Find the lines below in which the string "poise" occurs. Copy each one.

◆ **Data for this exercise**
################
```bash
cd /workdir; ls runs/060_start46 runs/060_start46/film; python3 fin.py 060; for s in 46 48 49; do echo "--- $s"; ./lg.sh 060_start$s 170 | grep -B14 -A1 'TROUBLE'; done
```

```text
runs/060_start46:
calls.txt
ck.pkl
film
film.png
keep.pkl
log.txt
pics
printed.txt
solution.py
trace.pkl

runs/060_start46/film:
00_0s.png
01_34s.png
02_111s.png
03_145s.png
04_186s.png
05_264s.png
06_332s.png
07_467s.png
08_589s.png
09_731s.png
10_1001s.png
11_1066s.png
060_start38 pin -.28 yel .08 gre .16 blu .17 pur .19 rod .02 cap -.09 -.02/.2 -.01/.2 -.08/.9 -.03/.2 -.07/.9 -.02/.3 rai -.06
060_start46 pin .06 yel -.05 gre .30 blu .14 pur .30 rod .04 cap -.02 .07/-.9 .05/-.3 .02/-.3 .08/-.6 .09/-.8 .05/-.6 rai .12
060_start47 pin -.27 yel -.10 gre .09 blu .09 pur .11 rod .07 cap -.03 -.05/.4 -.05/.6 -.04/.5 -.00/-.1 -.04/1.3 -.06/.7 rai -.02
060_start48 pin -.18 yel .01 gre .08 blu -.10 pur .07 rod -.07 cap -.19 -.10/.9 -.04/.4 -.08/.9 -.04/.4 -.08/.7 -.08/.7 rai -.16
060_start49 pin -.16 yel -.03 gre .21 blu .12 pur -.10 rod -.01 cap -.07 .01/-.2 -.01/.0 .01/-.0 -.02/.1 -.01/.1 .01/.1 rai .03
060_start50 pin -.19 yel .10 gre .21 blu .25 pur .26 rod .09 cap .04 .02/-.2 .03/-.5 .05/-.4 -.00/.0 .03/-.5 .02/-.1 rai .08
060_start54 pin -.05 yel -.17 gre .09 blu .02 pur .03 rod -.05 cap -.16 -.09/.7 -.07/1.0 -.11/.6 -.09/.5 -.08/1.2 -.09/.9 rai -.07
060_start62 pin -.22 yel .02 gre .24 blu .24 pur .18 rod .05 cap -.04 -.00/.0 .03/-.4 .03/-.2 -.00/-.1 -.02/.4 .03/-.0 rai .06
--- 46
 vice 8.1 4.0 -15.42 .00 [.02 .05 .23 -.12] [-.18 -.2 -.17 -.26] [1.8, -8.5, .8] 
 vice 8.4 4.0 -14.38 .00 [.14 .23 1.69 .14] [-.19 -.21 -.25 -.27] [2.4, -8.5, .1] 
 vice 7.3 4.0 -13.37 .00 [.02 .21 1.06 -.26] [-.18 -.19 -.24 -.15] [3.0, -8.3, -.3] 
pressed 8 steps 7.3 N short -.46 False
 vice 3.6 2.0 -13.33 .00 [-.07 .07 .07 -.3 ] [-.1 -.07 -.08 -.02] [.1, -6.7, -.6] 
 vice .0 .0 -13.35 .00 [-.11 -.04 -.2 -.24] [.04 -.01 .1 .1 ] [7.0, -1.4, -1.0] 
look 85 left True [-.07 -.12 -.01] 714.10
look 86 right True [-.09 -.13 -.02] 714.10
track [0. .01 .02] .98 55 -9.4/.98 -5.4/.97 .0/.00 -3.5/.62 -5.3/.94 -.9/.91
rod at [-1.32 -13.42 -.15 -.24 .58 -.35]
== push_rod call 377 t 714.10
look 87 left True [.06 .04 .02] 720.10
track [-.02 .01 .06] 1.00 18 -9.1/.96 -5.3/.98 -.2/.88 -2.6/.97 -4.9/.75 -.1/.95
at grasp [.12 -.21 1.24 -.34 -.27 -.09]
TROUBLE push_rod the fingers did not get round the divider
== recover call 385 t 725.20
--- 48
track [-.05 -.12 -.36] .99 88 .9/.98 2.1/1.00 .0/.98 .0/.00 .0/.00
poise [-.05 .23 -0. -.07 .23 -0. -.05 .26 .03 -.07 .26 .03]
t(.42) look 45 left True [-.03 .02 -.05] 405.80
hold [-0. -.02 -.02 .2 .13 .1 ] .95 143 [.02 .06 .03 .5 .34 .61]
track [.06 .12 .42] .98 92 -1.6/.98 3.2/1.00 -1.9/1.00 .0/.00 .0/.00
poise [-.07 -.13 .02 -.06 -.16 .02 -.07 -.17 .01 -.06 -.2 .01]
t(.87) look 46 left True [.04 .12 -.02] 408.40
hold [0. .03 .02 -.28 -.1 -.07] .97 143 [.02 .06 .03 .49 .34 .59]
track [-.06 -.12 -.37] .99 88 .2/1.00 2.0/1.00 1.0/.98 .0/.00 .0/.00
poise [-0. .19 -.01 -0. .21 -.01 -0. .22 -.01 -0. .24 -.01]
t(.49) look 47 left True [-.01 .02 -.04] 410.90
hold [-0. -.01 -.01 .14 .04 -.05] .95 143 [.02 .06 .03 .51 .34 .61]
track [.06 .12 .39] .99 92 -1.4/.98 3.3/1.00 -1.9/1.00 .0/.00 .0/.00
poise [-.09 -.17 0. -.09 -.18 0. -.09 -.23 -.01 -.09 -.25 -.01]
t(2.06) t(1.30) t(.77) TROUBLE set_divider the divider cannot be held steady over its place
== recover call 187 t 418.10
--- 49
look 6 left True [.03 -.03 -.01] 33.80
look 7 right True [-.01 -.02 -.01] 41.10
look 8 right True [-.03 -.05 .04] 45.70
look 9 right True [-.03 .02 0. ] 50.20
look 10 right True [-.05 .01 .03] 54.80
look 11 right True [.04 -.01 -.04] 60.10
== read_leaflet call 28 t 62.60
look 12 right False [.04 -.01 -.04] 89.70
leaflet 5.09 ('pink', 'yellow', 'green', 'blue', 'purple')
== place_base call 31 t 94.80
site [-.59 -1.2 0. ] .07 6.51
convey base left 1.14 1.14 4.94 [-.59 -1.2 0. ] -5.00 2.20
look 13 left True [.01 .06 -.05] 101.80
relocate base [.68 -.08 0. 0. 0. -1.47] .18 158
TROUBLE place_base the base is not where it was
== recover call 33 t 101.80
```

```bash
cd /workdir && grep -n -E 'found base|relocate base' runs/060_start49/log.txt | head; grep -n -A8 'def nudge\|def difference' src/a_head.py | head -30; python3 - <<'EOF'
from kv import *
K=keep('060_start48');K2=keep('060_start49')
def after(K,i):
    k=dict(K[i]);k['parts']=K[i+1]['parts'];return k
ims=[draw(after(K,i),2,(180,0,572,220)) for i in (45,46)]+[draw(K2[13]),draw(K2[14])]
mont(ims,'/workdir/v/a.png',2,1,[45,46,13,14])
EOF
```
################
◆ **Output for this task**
poise [-.05 .23 -0. -.07 .23 -0. -.05 .26 .03 -.07 .26 .03]
poise [-.07 -.13 .02 -.06 -.16 .02 -.07 -.17 .01 -.06 -.2 .01]
poise [-0. .19 -.01 -0. .21 -.01 -0. .22 -.01 -0. .24 -.01]
poise [-.09 -.17 0. -.09 -.18 0. -.09 -.23 -.01 -.09 -.25 -.01]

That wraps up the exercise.